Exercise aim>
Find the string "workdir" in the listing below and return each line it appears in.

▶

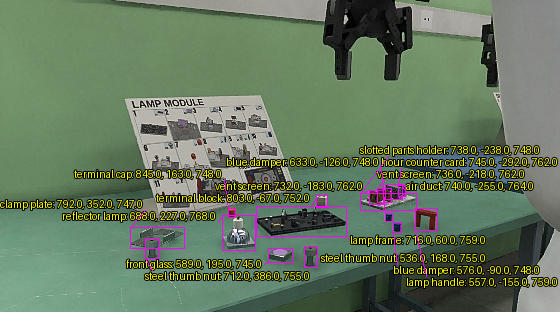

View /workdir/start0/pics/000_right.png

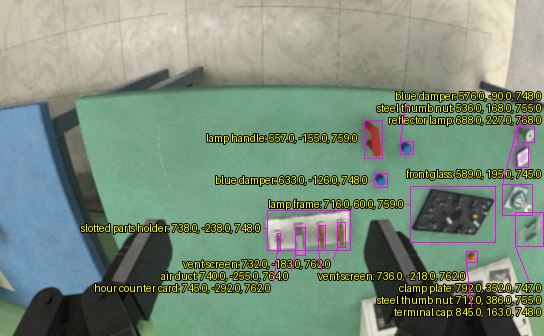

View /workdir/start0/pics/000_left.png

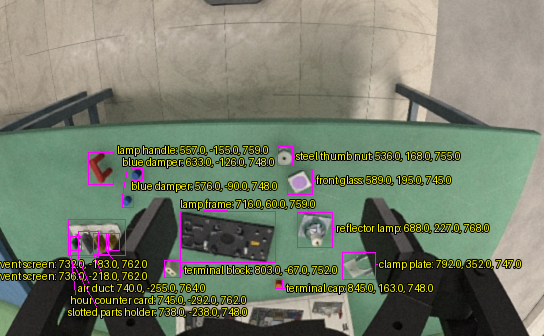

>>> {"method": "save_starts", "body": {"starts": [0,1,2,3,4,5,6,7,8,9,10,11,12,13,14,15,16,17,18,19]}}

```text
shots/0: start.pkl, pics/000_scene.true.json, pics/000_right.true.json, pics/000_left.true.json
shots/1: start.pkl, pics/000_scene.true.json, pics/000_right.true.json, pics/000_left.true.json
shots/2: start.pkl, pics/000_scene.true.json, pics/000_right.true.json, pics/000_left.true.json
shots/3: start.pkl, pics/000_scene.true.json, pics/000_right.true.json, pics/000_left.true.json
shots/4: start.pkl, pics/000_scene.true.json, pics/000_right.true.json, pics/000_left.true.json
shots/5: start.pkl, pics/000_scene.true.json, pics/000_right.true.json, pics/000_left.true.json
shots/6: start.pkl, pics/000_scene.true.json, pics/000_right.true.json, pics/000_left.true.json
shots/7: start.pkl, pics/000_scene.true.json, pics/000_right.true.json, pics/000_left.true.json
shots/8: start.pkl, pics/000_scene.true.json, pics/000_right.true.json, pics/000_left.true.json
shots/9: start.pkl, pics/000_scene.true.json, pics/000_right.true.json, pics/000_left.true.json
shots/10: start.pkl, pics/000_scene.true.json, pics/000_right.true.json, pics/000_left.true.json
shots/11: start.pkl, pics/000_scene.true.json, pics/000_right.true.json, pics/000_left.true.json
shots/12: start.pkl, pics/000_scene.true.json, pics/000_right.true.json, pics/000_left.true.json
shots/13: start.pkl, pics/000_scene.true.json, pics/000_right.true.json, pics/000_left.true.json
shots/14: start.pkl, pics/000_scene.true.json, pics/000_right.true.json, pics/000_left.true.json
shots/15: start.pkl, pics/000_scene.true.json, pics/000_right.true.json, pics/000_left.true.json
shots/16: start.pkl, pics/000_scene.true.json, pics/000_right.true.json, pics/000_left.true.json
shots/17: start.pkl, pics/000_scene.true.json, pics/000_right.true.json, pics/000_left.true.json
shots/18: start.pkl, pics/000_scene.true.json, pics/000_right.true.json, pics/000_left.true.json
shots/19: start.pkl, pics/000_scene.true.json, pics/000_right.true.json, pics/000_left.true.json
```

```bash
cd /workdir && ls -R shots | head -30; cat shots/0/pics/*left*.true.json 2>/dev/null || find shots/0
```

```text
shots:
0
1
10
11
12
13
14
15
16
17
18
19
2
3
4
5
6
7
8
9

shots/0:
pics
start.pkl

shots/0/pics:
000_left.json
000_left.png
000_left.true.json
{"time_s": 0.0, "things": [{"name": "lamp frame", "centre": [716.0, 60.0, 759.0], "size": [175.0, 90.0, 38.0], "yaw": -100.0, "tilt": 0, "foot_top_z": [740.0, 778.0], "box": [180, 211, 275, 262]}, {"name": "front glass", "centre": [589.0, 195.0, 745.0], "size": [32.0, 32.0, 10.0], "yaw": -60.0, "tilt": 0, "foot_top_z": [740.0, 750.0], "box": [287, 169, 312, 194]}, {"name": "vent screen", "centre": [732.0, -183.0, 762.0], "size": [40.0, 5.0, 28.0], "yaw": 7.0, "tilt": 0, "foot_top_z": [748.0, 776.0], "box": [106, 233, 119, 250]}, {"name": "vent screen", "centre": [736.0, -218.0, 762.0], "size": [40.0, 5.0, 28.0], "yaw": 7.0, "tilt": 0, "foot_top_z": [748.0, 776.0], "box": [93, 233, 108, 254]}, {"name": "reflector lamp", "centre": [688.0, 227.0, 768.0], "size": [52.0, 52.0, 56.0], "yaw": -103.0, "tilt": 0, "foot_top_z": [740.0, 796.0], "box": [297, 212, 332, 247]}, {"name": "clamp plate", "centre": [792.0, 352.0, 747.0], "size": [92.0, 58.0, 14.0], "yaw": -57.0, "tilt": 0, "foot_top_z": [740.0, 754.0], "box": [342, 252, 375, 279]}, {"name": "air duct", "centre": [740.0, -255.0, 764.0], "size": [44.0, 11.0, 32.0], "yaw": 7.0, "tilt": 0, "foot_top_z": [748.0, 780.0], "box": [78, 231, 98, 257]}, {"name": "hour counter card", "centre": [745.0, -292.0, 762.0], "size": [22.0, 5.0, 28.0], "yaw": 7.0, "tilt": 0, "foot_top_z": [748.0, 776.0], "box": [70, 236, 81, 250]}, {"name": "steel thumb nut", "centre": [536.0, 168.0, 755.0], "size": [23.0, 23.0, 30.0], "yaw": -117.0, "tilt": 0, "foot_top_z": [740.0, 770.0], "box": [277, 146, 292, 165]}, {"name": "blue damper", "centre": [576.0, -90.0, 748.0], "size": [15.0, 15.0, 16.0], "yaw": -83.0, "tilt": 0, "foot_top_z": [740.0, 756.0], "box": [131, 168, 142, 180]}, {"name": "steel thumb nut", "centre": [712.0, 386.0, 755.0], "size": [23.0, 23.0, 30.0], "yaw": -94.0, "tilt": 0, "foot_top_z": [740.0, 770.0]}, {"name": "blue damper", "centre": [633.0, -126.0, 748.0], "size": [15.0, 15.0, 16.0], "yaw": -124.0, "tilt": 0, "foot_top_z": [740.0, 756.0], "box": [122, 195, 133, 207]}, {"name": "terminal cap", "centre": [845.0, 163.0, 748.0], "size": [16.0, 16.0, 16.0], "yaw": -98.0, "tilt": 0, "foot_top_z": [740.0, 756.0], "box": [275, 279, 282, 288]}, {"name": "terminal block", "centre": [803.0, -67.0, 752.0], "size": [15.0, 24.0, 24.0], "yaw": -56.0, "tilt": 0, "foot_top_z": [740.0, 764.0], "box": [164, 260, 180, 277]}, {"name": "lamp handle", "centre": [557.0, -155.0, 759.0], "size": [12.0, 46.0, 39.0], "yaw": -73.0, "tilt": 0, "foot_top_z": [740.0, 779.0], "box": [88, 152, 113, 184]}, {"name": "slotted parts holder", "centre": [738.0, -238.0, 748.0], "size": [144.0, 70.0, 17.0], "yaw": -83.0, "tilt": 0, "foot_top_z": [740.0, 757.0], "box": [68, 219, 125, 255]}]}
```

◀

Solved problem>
View /workdir/start0/pics/000_right.png
View /workdir/start0/pics/000_left.png
cd /workdir && ls -R shots | head -30; cat shots/0/pics/*left*.true.json 2>/dev/null || find shots/0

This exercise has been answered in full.